JAKARTA, RADARCIREBON.ID- Masalah perpanjangan jabatan kepala desa, masih menjadi wacana publik. Pro dan kontra terus terjadi soal rencana jabatan kepala desa menjadi sembilan tahun ini.
Seperti yang disampaikan, Peneliti Riset Politik di Badan Riset dan Inovasi Nasional (BRIN) Profesor Siti Zuhro. Ia berpendapat ada kepentingan partai politik di balik rencana perpanjangan masa jabatan kepala desa tersebut.
” Saya lihat ada kepentingan politik dari partai tertentu untuk pemenangan Pemilu 2024,” tegas pakar otonomi daerah ini.
Baca Juga:Ini Fakta Kaesang Siap Maju Dalam Pilkada 2024Kaesang Siap Terjun ke Politik, Inilah Partai yang Menerimanya
Siti menambahkan, parpol mau memberikan dukungan dengan imbal balik mendapatkan suara pemilih desa saat Pemilu 2024. Ini jelas, tidak baik ada berter kepentingan, agar memenangkan sala satu partai dalam pemilu nanti.
Ia sangat pun menyesalkan langkah parpol yang berupaya menarik kades ke ranah politik elektoral demi memenangkan pemilu. Hal ini akan merusak tatanan desa.
Lebih jauh Siti menambahkan, perubahan masa jabatan tidak boleh ujug-ujug, namun, harus jelas kajiannya. Dibuat dulu naskah akademiknya, apakah rasionalisasinya.
“Argumentasinya apa alasan empirik seperti apa, terus bagaimana dampak-dampaknya,” terangnya.
Secara pribadi, kata Siti masa jabatan selama 9 tahun terlampau lama. Apalagi, dalam berbagai formulasi di berbagai tempat, periode kekuasaan yang jamak adalah empat hingga lima tahun. Esensi kesuksesan kepemimpinan pada efisiensi kepemimpinanya, bukan pada durasi.
Publik menilai semakin lama jabatan kepala desa akan berdampak pada regenerasi desa yang terhambat.

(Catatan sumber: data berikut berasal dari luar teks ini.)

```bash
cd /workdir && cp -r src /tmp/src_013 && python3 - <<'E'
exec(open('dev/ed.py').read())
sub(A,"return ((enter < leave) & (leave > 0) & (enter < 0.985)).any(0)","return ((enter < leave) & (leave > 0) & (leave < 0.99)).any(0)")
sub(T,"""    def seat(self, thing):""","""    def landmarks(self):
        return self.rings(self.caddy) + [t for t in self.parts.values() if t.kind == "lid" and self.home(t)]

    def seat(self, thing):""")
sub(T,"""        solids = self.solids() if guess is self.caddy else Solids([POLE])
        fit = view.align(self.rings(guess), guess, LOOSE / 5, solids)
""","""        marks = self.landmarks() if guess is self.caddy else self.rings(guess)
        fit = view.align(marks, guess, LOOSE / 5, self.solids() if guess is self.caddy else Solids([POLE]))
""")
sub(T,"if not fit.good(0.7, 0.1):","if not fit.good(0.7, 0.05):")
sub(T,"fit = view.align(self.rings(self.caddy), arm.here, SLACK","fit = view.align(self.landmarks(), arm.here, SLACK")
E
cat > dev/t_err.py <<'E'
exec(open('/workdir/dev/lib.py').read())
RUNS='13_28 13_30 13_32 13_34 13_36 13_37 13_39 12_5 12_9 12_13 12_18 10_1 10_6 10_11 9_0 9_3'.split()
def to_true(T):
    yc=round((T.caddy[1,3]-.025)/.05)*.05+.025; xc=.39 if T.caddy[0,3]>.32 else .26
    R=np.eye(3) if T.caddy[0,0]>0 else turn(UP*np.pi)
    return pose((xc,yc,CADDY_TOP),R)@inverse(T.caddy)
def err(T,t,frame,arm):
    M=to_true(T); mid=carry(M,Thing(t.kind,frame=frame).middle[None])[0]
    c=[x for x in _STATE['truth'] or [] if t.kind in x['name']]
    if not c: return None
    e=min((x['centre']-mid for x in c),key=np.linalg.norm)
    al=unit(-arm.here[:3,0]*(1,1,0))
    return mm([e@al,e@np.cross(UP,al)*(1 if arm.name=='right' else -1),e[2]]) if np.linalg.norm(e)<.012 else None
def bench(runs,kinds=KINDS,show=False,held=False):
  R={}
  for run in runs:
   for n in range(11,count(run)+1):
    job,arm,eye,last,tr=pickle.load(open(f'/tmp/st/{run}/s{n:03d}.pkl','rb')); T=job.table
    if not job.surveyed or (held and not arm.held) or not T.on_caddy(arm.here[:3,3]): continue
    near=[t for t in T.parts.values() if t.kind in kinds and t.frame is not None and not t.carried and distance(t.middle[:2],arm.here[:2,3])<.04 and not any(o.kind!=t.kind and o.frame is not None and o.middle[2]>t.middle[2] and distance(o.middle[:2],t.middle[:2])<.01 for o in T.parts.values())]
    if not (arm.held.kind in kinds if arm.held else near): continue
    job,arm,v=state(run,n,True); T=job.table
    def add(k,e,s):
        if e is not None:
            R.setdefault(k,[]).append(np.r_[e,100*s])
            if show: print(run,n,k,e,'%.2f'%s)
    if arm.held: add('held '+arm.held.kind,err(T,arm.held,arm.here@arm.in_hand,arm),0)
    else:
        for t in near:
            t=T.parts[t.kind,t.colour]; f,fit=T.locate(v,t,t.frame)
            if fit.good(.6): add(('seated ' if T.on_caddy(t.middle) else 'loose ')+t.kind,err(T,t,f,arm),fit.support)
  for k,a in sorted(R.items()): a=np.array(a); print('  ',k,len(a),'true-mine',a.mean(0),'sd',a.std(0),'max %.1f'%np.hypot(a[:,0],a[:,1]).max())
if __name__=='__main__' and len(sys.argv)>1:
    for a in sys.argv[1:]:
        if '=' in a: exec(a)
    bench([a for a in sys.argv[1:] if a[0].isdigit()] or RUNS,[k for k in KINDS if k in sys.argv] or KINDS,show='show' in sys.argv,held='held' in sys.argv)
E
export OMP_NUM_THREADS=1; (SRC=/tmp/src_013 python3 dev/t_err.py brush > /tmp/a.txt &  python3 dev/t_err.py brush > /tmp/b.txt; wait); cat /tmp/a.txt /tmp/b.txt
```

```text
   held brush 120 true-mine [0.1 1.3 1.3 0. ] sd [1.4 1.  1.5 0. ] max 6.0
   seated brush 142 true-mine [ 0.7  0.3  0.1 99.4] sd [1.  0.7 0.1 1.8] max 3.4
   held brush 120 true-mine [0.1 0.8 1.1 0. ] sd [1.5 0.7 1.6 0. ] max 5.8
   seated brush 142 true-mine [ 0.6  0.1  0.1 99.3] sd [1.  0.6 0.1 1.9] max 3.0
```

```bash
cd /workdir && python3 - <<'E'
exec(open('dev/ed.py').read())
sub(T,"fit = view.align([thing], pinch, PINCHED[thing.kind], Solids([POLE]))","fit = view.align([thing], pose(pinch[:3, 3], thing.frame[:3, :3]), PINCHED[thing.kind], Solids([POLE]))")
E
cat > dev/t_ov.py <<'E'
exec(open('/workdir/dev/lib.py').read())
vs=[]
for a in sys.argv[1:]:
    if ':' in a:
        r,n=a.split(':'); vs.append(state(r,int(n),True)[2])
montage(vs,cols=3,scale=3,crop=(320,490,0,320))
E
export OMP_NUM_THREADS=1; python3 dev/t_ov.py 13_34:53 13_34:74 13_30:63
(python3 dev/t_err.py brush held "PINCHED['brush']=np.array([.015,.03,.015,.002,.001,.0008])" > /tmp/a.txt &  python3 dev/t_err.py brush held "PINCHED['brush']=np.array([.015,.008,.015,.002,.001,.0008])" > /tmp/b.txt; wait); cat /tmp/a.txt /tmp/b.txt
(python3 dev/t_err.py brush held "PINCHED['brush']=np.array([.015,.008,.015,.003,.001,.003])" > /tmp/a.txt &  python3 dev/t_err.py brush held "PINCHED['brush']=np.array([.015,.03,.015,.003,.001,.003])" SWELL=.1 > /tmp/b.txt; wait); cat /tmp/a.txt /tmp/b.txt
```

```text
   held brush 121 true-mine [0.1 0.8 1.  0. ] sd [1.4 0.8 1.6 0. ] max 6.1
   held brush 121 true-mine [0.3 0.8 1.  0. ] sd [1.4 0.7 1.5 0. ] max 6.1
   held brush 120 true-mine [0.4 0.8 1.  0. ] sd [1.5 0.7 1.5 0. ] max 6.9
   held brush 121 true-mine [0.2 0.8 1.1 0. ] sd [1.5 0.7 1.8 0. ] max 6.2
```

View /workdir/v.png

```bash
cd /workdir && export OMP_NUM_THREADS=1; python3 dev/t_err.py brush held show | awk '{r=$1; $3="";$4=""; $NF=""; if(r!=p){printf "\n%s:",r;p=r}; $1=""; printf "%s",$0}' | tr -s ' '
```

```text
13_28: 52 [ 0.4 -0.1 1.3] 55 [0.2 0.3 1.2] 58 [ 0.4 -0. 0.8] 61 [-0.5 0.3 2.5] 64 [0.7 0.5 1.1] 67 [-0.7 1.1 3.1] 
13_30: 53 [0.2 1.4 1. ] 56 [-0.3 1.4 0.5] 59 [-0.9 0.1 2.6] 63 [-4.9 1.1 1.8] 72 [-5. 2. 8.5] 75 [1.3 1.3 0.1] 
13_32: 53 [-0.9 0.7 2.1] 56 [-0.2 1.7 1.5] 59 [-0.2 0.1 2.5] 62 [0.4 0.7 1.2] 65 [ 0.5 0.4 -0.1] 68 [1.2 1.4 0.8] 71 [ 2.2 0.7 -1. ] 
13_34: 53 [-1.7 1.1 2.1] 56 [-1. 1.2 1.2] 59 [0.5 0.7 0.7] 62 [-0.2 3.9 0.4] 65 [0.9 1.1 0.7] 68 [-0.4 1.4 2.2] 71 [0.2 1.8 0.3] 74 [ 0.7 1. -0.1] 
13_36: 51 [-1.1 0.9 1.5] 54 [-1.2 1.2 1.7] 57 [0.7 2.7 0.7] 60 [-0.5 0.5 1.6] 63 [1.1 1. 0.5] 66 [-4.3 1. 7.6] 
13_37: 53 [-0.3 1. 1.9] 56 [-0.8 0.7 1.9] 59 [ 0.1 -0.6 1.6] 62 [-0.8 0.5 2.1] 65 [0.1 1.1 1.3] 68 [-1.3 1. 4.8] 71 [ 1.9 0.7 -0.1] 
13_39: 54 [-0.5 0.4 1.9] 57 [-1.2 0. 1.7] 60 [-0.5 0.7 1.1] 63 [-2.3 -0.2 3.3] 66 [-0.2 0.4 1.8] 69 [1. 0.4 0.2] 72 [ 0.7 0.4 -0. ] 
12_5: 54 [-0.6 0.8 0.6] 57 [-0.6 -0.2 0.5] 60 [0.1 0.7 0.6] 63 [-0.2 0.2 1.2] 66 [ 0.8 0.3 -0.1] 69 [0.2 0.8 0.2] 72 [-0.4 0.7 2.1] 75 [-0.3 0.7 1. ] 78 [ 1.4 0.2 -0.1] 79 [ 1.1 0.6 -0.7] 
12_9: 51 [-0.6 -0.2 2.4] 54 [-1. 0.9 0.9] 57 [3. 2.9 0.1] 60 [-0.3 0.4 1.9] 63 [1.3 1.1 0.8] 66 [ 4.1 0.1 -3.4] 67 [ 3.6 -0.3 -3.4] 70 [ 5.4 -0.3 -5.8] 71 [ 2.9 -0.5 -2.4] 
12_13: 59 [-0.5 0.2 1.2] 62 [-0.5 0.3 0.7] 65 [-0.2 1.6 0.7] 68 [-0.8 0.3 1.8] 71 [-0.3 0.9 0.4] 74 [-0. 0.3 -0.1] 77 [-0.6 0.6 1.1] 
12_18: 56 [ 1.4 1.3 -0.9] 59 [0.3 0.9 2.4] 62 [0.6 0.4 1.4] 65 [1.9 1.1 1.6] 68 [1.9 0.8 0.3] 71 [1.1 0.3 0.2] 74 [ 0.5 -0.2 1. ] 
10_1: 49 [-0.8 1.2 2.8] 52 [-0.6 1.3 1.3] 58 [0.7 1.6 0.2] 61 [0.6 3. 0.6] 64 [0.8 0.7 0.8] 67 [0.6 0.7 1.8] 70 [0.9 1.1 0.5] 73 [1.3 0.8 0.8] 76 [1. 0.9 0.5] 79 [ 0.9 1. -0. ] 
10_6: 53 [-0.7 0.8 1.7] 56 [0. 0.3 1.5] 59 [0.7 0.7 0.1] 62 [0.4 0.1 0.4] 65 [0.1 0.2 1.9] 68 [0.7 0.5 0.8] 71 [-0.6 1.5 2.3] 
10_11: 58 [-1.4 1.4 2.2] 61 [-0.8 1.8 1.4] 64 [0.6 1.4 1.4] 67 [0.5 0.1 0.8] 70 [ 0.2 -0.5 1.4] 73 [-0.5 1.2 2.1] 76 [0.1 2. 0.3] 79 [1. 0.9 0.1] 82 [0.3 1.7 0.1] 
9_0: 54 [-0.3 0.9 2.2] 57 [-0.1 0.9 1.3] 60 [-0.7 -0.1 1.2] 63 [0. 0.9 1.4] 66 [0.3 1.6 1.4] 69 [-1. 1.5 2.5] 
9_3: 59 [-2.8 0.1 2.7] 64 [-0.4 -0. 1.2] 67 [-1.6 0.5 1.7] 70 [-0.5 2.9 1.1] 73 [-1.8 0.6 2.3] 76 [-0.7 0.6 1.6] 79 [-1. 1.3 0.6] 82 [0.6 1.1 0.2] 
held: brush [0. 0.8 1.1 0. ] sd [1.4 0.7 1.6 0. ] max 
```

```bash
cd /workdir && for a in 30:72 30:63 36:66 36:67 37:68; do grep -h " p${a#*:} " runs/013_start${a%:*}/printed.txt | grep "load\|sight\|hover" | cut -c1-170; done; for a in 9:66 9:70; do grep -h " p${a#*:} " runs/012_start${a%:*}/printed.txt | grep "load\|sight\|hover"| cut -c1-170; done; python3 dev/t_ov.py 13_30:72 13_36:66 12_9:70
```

Selain itu yang paling manakutkan adalah potensi korupsi yang bisa saja terjadi ketika jabatan kepala desa semakin panjang.
Bahkan, menurut catatan di KPK selama kurang lebih sembilan tahun, ada sebanyak 686 pejabat di tingkat pemerintah desa yang ditangkap KPK. Ini sangat mengerikan, Ketika jabatan kepala desa diperpanjang.
Wakil Ketua Komisi II Junimart Girsang menambahakan, perubahan masa jabatan Kades tersebut memang harus dikaji mendalam. Tidak efektifnya pemerintahan desa disebabkan durasi atau justru kapasitas kepemimpinan?